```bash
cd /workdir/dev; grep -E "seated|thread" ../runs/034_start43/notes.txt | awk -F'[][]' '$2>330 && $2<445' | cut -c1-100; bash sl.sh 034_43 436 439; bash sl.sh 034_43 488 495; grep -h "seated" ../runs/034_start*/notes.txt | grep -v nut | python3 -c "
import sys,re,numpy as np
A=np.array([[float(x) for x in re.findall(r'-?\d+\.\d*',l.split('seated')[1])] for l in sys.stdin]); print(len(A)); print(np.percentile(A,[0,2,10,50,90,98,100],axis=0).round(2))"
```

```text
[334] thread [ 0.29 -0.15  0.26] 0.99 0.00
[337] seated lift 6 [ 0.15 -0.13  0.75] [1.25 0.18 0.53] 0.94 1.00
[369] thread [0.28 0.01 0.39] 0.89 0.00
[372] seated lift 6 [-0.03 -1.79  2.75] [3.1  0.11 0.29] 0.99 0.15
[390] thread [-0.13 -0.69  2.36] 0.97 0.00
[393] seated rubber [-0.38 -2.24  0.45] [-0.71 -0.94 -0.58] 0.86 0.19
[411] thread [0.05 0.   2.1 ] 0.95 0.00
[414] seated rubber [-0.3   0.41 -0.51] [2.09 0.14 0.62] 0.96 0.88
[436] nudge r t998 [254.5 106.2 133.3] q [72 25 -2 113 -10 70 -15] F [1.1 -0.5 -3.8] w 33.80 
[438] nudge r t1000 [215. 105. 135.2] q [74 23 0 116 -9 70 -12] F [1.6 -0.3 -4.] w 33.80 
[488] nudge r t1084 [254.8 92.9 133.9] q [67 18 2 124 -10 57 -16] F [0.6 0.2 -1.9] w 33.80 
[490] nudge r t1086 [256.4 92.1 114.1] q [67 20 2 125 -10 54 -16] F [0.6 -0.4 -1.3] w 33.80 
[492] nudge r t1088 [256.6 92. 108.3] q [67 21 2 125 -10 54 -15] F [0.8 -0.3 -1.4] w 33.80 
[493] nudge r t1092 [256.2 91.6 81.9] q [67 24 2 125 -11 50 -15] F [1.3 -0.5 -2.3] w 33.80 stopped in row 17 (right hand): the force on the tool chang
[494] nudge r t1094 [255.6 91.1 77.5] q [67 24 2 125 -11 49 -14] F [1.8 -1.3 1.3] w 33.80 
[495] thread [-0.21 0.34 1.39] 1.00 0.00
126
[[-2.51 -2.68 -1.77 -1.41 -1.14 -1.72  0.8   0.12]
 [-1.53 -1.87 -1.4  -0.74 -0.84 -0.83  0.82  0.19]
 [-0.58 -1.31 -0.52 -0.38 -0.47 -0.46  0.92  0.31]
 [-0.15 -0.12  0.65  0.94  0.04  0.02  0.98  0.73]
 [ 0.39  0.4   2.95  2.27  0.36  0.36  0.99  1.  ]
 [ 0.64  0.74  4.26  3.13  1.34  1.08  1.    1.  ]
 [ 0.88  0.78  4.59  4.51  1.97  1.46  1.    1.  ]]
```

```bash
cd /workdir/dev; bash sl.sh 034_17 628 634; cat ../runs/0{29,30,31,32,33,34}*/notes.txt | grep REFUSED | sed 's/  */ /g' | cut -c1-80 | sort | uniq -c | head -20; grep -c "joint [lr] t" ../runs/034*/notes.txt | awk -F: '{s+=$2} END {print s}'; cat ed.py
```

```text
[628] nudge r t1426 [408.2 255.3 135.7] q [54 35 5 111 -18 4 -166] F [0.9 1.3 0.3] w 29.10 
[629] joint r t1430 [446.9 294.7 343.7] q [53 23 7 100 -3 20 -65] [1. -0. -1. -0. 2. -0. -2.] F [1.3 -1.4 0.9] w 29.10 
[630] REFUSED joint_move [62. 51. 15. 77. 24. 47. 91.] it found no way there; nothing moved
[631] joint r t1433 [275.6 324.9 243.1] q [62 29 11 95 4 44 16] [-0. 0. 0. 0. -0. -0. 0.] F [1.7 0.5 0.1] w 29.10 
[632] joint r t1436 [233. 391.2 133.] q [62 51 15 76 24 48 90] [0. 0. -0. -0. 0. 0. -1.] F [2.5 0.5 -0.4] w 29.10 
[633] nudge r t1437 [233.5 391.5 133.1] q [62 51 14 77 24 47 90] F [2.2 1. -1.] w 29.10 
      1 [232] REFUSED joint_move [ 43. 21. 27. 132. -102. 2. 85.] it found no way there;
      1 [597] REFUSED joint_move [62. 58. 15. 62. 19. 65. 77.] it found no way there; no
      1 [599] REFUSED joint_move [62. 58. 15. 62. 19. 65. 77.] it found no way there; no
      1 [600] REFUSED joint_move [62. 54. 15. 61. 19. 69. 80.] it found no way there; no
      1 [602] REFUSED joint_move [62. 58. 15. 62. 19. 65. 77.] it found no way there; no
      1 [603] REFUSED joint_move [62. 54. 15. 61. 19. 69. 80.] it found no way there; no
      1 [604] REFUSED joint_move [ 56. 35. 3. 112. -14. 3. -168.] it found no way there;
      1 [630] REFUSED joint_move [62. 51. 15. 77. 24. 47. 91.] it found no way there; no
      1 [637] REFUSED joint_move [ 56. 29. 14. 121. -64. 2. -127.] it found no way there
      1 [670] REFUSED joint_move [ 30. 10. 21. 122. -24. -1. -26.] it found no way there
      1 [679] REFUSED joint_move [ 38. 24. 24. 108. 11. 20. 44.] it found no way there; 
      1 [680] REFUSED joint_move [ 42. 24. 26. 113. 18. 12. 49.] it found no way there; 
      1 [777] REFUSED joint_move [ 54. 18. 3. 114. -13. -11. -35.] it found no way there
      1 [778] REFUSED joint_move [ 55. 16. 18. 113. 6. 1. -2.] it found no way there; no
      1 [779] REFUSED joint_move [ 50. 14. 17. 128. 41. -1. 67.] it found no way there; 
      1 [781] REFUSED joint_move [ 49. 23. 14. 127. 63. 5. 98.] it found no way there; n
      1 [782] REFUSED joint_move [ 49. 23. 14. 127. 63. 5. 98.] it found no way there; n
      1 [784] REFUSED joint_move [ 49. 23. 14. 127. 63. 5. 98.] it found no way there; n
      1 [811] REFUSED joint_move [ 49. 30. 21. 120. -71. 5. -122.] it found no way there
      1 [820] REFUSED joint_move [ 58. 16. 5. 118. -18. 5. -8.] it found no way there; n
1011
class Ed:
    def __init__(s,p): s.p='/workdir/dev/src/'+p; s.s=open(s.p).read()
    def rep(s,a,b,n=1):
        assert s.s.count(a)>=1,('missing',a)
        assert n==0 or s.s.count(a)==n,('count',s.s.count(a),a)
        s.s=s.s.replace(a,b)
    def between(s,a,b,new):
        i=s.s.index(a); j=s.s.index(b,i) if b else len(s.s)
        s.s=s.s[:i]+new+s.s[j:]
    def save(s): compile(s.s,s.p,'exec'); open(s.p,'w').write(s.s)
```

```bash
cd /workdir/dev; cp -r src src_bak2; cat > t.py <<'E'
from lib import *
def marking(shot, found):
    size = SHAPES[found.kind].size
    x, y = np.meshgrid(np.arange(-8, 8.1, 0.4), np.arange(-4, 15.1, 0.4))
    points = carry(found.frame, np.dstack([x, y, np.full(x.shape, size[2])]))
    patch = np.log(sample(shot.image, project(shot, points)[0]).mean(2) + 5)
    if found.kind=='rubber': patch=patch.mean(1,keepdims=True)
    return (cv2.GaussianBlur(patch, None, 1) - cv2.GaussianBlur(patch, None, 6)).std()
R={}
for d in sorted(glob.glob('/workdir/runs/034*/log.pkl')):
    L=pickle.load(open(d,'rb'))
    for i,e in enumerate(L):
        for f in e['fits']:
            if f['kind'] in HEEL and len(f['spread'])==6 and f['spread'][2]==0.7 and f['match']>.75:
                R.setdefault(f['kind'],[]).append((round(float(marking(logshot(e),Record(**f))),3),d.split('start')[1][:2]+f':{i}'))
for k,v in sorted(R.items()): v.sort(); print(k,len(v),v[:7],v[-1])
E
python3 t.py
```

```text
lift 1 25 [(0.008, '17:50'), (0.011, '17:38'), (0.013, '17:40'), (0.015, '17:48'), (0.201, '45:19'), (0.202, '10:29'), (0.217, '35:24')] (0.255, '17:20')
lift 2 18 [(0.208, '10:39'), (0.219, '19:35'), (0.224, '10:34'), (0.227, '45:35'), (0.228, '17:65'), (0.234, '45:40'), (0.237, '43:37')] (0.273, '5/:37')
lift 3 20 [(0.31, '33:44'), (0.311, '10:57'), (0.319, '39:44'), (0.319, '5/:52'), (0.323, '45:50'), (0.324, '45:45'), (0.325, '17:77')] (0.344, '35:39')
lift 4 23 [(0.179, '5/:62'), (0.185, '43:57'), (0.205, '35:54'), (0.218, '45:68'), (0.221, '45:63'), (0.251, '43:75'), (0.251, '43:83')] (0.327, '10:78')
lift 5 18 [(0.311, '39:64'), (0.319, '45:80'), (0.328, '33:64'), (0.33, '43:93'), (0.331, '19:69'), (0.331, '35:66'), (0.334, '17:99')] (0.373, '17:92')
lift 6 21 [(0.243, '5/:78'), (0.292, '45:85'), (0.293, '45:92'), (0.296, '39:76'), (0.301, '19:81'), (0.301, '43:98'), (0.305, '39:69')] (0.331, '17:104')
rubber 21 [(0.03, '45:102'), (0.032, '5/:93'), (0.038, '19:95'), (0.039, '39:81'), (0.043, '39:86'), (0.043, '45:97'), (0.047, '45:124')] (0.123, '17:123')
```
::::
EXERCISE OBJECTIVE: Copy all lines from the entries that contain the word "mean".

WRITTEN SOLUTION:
    patch = np.log(sample(shot.image, project(shot, points)[0]).mean(2) + 5)
    if found.kind=='rubber': patch=patch.mean(1,keepdims=True)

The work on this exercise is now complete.